Dalai Lama event: Spirituality in D.C.

The Dalai Lama speaks during a panel discussion at the Cathedral Church of Saint John the Divine in New York, May 23, 2010 .UPI/Jason DeCrow/Pool
The Dalai Lama speaks during a panel discussion at the Cathedral Church of Saint John the Divine in New York, May 23, 2010 .UPI/Jason DeCrow/Pool | License Photo

WASHINGTON, July 5 (UPI) -- The 100,000 people joining the Dalai Lama in Washington for a mystical initiation can instill spiritual values on a city often called soulless, organizers said.

Those values -- stemming from an awareness of life's cycles and the connection of all things so differences don't have to create divisions and contrasts don't have to produce conflicts -- can spread far beyond the White House and Capitol Hill because decisions made in Washington often affect the world, they said.


"The most significant thing about this is the time and place, 10 years after (the Sept. 11, 2001, terrorist attacks), and in a place where big decisions are being made about the planet," Clark Strand, former editor of Buddhist magazine Tricycle, told The Washington Post as the Dalai Lama was to arrive in Washington for a 10-day Tibetan Buddhist teaching called a Kalachakra.

Kalachakra means "time-wheel" or "time-cycles" in Sanskrit.

"If there is a seed of spirituality in this very city, that seed when it grows is bound to have an effect," the event-organizing Capital Area Tibetan Association said in a statement.

Some supporters said the Kalachakra's promising message that difference does not mean division could literally spread through the meditators to lawmakers, administration officials and others dealing with the national debt, wars and conflicts, environmental disasters and terrorism.


U.S. Justice Department prosecutor Mary Aubry, 57, who meditates 1 to 2 hours a day, told the Post she will participate in the Kalachakra, which is dedicated to world peace.

"If there's anything I can do to clean up my own act and spread some goodness, I want to do what I can," she said.

Western traditions have similar messages about how life's natural rhythms affect all things. The biblical Book of Ecclesiastes, for instance, proclaims, "For everything there is a season, and a time for every purpose under heaven."

The Dalai Lama will publicly celebrate his 76th birthday on the Kalachakra's first day, Wednesday. Participants are expected to include Mahatma Gandhi's grandson Arun Gandhi and Martin Luther King Jr.'s son Martin Luther King III.

The initiation event itself, at Washington's Verizon Center, is first to include three days of ritualistic prayers and chanting, meant to symbolically purify the sports and entertainment arena from material or ethereal obstacles, the event's Web site says. The ritual will also include the creation of the sand mandala.

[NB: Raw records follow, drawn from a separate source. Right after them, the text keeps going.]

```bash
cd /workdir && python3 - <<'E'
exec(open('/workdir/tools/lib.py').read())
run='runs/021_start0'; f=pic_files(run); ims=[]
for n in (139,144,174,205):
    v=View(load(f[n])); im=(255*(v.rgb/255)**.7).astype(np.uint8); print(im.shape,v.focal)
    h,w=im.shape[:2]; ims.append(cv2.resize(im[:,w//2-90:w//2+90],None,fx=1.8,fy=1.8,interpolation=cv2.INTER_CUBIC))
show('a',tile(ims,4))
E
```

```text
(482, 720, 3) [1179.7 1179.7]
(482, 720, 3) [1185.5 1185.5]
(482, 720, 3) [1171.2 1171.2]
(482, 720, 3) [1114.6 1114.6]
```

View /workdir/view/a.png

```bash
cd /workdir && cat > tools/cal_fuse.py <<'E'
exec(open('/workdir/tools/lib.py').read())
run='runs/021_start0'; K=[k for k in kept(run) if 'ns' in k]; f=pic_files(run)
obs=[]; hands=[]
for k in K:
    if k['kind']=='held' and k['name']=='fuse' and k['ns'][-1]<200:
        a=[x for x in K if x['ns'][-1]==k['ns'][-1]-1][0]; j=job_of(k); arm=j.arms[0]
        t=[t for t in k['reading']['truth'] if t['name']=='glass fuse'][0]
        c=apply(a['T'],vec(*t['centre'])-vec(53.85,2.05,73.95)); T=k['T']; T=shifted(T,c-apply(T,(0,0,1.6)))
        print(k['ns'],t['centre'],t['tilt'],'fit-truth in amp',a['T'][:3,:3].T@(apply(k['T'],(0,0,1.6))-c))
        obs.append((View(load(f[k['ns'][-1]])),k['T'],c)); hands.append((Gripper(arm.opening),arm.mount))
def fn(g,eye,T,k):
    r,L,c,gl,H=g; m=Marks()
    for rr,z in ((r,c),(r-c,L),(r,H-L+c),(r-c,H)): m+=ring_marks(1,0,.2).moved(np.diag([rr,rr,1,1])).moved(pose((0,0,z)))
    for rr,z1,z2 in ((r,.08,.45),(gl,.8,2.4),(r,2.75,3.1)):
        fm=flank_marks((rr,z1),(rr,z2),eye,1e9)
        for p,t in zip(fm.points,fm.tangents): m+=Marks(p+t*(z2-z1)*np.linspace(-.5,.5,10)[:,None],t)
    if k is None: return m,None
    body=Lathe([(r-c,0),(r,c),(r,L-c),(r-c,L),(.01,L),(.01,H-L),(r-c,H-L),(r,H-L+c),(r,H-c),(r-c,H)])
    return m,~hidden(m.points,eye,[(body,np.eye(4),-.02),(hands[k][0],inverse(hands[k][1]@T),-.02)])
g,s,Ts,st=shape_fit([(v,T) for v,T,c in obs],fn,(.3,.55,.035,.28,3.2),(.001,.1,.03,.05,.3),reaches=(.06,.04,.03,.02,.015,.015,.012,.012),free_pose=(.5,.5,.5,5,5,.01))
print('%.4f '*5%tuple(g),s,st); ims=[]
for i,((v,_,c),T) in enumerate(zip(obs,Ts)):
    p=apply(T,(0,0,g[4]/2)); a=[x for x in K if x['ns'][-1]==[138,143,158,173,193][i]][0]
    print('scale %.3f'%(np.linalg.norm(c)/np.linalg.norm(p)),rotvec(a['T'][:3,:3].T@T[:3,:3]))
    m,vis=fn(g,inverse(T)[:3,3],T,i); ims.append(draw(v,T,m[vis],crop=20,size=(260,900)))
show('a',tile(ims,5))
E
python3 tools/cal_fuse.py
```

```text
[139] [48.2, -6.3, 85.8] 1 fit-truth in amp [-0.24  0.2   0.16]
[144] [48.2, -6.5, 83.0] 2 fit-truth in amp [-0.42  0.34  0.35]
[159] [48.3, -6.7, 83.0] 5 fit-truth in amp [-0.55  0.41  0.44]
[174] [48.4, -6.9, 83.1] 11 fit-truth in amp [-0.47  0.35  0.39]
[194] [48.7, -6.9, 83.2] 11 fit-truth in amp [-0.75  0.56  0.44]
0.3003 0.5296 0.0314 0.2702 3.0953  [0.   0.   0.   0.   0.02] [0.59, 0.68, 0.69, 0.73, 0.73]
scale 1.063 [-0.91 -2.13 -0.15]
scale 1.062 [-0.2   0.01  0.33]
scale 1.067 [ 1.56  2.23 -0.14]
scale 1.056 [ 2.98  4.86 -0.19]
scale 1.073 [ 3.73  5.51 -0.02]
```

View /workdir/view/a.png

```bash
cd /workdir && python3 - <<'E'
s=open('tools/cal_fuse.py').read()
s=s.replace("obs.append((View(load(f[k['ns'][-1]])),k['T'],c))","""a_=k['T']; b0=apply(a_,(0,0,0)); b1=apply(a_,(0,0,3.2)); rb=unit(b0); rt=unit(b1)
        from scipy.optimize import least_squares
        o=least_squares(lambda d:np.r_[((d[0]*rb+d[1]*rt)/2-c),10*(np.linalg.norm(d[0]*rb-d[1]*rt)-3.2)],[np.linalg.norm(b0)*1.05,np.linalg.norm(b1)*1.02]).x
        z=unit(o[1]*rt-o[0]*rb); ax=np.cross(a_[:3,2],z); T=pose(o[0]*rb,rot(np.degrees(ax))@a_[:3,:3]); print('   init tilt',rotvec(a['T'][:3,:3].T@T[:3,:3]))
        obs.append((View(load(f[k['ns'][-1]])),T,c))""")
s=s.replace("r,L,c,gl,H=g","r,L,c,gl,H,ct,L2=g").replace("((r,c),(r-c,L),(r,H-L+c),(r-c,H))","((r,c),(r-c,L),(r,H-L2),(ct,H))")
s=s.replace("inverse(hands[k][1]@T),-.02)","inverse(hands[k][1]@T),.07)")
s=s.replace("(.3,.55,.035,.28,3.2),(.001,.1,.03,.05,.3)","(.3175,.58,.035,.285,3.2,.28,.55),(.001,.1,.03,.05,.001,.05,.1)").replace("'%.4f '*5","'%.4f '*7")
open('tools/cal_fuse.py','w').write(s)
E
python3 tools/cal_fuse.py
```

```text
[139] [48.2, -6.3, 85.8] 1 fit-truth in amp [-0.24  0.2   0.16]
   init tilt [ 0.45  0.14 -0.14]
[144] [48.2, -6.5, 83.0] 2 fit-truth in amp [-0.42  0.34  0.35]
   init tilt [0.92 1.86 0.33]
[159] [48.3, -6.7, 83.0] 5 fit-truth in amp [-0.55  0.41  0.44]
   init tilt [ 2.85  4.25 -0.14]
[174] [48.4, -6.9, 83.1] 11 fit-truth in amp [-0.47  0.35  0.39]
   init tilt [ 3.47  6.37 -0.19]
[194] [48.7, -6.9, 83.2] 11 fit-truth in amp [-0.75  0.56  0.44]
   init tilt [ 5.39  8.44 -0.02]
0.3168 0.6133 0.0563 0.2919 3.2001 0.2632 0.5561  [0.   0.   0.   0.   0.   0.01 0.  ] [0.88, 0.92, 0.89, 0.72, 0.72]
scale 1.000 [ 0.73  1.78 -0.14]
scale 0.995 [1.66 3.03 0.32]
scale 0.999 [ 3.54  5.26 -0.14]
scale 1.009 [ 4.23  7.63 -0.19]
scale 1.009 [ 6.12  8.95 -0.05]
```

The Dalai Lama will then give three days of basic teachings about Buddhist thought. The first day of these teachings will follow a free public "Talk for World Peace" the Nobel Peace laureate will give on the U.S. Capitol's giant West Lawn Saturday morning.


The rest of the event will include Kalachakra ritual dance performed by Namgyal Monastery monks and the Dalai Lama's actual conferment of Kalachakra initiations. The conferment is to include a visualization of a massive palace of light, home to 722 deities, the Web site said.

The Dalai Lama then goes to Chicago to give a public talk on "Bridging the Faith Divide" at the University of Illinois at Chicago July 17, followed by a "Building Bridges" conversation with religious leaders at the Harris Theater for Music and Dance July 18.

Other participants are to include Tikkun magazine editor Rabbi Michael Lerner, Hartford (Conn.) Seminary Christian-Muslim relations Professor Ingrid Mattson and the Rev. Peg Chemberlin, president of the National Council of Churches.